Arthur nodded. Something in the terror of the place brought out his love the stronger, as he looked at her, the tears in her deep gray eyes. “I wonder that we had not heard of it,” said he; “but these places are so out of the world.”

“Poor man, I have so often wondered if we could do nothing for him,” said she. “I went there once; but he almost ordered me out of the house.”

“Hitchcock says it was some religious mania,” said Arthur.

“He never went to church when I knew him,” said Gracie. “He cared most for his sister; and I think her husband turned out ill. Poor people, does it not seem cruel they cannot be taught to live? They could be so happy here, in this lovely country, if they only knew.”

“We are happy, are we not, dear?” said Arthur.

“Yes, Arthur. It almost seems wrong—” and Gracie looked out over the hills ahead of them, where the sun was already low in the sky.

“Are we going home, now?”

“I want to stop a moment at the Kellys—that Irish family, you know.”

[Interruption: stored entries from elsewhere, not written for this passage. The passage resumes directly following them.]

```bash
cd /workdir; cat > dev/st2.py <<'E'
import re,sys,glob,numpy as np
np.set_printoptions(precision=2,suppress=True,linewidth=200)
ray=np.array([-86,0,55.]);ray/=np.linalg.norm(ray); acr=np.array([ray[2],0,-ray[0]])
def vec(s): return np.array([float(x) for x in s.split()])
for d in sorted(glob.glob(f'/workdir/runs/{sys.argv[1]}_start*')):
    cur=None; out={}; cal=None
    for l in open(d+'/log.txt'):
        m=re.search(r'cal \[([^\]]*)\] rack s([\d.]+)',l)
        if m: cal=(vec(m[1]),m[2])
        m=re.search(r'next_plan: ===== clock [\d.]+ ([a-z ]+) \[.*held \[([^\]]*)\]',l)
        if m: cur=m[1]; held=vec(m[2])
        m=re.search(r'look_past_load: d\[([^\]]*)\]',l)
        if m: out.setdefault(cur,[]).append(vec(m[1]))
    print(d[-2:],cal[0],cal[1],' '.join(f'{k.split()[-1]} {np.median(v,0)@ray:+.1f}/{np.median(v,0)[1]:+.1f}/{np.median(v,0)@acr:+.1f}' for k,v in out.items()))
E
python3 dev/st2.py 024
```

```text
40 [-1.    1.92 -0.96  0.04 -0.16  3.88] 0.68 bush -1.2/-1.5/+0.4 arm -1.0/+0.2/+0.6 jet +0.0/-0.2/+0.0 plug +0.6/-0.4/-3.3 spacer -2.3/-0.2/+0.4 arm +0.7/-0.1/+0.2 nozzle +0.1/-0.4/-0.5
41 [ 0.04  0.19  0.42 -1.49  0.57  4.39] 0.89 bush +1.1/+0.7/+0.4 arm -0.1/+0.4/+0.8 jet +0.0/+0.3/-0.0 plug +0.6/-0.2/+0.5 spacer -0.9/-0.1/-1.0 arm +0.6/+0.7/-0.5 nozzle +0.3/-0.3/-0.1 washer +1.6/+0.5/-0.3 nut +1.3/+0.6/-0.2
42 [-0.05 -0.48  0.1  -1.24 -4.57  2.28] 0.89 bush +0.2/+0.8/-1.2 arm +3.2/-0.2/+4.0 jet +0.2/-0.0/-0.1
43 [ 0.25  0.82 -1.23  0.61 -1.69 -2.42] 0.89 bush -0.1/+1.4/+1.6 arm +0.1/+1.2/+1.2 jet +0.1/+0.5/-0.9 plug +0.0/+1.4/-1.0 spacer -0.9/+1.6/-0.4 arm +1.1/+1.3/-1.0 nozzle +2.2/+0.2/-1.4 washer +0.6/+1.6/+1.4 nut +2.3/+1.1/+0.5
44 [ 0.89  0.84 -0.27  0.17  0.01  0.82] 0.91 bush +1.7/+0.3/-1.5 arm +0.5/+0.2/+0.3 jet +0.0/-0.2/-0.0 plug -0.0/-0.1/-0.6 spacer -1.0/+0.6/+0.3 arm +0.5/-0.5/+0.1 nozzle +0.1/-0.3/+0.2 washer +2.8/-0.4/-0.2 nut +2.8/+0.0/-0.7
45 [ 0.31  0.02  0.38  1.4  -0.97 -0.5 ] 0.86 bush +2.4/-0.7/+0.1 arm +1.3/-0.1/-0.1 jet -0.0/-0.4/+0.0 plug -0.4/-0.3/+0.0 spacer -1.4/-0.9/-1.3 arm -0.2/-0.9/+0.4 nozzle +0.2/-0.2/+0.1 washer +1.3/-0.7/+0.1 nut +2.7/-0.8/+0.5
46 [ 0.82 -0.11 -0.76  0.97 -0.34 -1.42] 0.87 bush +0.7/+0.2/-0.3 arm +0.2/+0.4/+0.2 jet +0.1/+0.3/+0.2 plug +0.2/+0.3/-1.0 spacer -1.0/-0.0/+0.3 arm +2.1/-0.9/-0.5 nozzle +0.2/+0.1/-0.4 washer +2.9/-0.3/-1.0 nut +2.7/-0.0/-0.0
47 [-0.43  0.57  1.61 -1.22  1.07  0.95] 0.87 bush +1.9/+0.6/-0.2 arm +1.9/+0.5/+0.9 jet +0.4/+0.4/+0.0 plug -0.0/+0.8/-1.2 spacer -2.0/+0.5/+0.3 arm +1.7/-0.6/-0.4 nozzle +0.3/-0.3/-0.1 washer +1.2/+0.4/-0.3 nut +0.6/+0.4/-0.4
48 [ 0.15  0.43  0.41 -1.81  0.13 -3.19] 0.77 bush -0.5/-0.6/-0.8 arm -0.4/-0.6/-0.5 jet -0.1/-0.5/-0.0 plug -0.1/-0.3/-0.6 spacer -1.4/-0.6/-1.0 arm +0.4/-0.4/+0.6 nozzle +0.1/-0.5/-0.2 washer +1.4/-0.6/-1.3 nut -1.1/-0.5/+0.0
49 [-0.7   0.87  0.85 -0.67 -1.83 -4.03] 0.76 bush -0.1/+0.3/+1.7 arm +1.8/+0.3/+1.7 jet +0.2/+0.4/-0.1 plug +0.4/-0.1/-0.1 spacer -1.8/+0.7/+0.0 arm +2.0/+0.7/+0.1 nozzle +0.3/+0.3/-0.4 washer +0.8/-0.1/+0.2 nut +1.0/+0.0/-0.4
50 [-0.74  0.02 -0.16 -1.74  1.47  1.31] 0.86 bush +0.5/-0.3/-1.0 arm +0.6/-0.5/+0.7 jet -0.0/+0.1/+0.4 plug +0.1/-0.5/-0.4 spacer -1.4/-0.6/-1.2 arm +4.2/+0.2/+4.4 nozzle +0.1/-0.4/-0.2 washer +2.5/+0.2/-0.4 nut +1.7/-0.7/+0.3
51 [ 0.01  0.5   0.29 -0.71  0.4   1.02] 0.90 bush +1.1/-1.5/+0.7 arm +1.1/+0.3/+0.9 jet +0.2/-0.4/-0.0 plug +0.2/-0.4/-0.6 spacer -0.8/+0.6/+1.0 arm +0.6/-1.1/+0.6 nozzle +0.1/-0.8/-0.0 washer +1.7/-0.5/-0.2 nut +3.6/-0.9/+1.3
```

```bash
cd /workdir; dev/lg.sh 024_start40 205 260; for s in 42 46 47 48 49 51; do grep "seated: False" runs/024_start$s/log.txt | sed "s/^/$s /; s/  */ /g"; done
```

Instinctively, they had taken another road back, leaving the old meeting-house and the now ended homestead on the right; and as they came up on the brow of the first hill, they passed a large wooden cross, painted freshly, with a gilt circle and the mystic letters I. N. R. I. in the centre. A short distance beyond this was a square old-fashioned farm-house, with a fine old doorway, needing paint like all the other houses. But the yard was full of pigs and hens and chickens; and about the door a half-score tow-headed children were playing. These ran up to Gracie as they rode up. “Mother’s in the kitchen,” said the biggest of the girls, putting a finger in her mouth. The boys stood still, and stared at them, abashed.

Gracie went in; and Arthur stood and looked about him. The fields were already stubble; but lit up with yellow piles of squashes; a noise of cattle came from the rambling old stable; and behind the house was a low peat-meadow, fresh-ditched and being drained. The healthy Irish stock had grown luxuriantly, where the older line was dying out. Gracie came out, smiling. “She is a nice old body, Mrs. Kelly,” said she. “And now, for home!” and they put their horses at the gallop, and were soon up on the bare downs again. And Arthur, like a man, began to plead his suit once more.